There is, however, a case for consolidation of small DB schemes, where around 1,800 schemes have fewer than 100 members, which don’t have the scale to improve member outcomes through effective and efficient governance. However, this one-third of private sector DB schemes by number represents just 1% (£15bn) of the £1.5 trillion private sector DB asset base and so their consolidation would be insignificant for the Government’s growth agenda.
The PPF (or any other public consolidator) does not have a role to play where employer support is voluntarily severed. Some proposals are impractical, such as the Tony Blair Institute for Global Change’s suggestion to consolidate 4,500 schemes into the PPF on the basis that this would take 18 years even if onboarding schemes at a rate of one per working day (which is completely infeasible for the PPF). Having a single entity onboarding thousands of schemes on multiple and complex benefits structures has prohibitive operational challenges that is better addressed through commercial consolidation solutions.
In our experience, low allocations in the UK to productive finance assets are not because of deficiencies in trustee knowledge and understanding. The trustee model works well and there is a risk that changes in support of the narrow productive finance agenda could be more damaging than helpful. Furthermore, board effectiveness practices and the ability to engage with high quality advice from a range of specialists are significantly more important in driving good member outcomes than deep subject matter expertise of individual trustees.
They would say that – wouldn’t they!
The view is coherent , it will be contested and there are places where WTW are talking their own book. But Government is adept at identifying self-interest and will look beyond.
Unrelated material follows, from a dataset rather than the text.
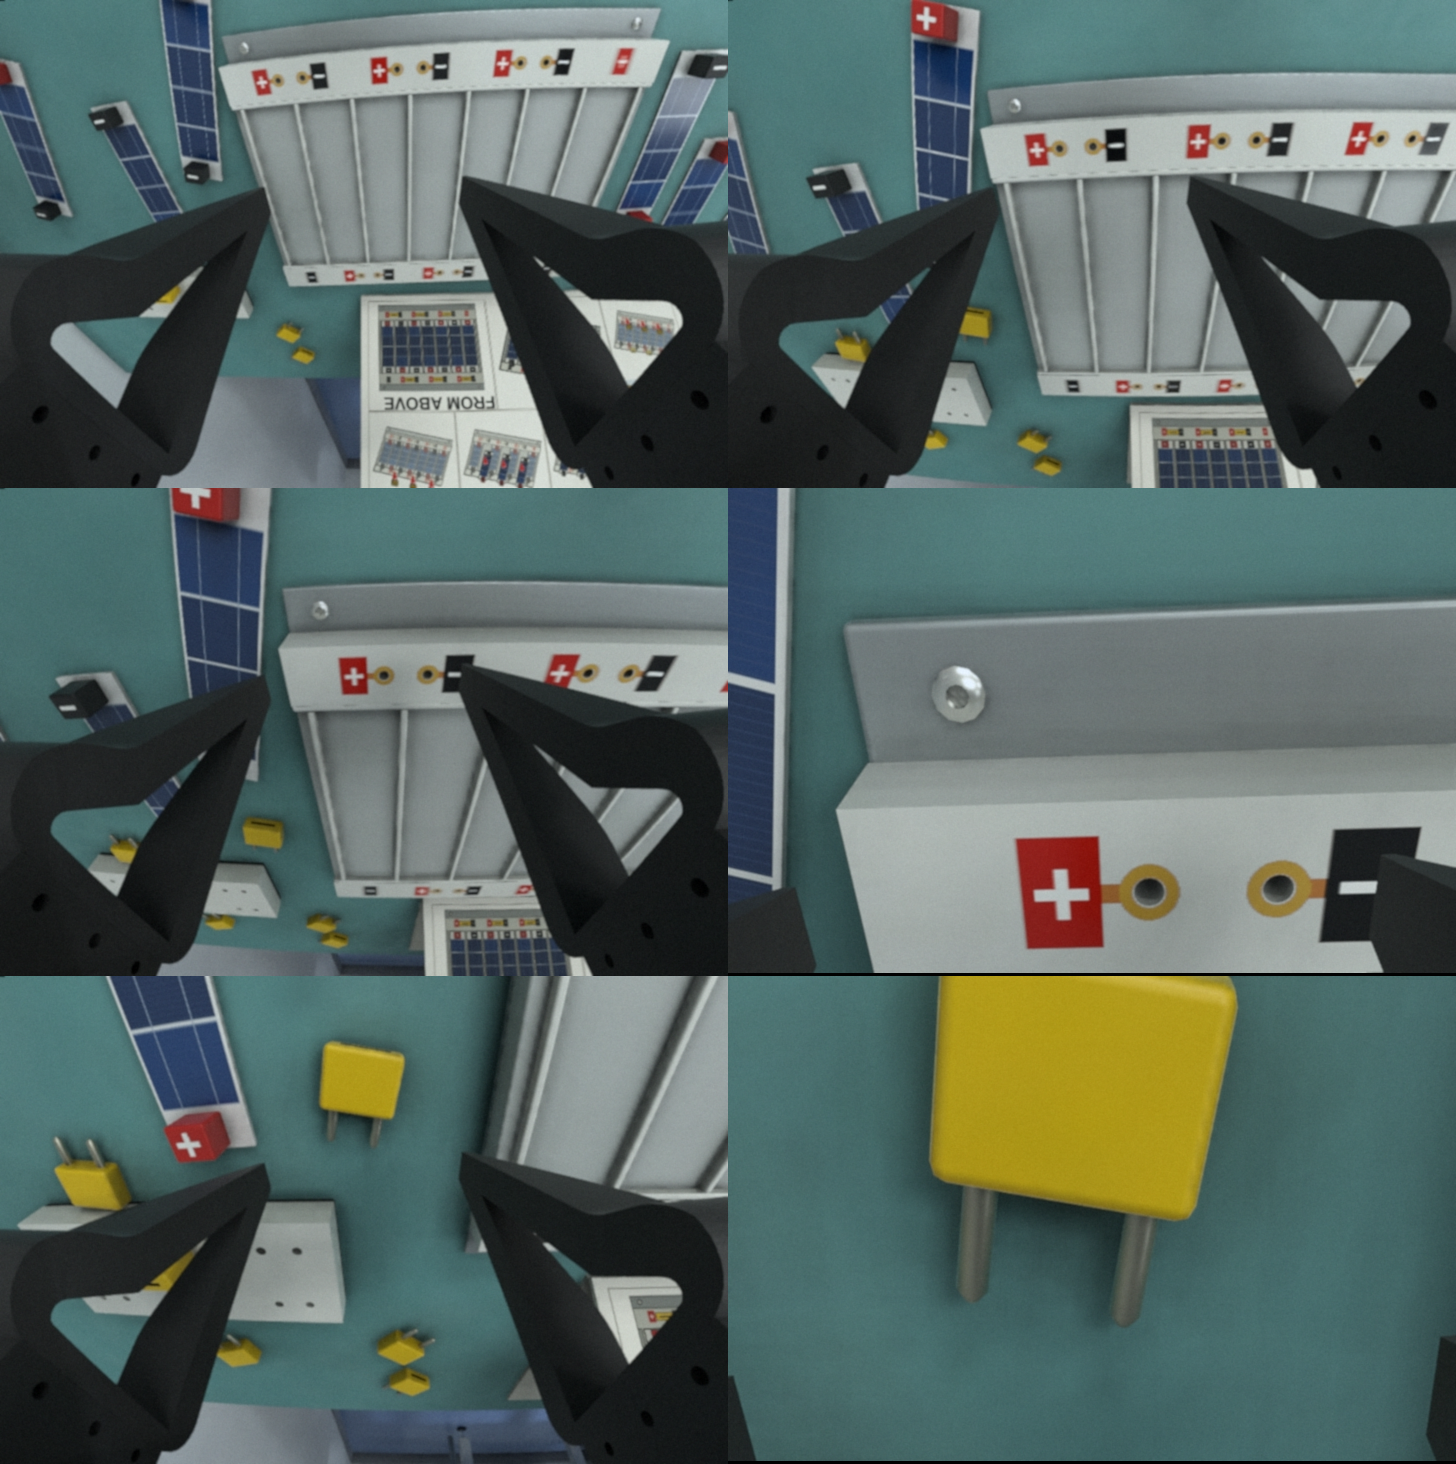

WTW are of course more than consultants, they are fiduciary managers, especially in DC where Lifesight is an expression of its best ideas – as an investable master trust. It is therefore beholden on WTW to practice what they preach.
We look forward to seeing practical evidence of its faith in CDC, not just through its consultancy (they advise Royal Mail on whole life CDC) but in its DC fiduciary products.
I am pleased that WTW recognised that there is a point at which “de-risking” is “economically undesirable” for big pension schemes. I would argue that they reached that point some years ago. It is a shame that it has taken the events of 2022 to draw this conclusion. Had we acted earlier, we would have the assets in pension schemes to fulfil the productive finance agenda.
The sad reality is that that asset base was largely lost to meet collateral call on LDI. Board effectiveness and high quality advice need to evidence themselves in decisive action. Trustees must have the courage and advisers must have the conviction that were lacking in the run up to September 2022.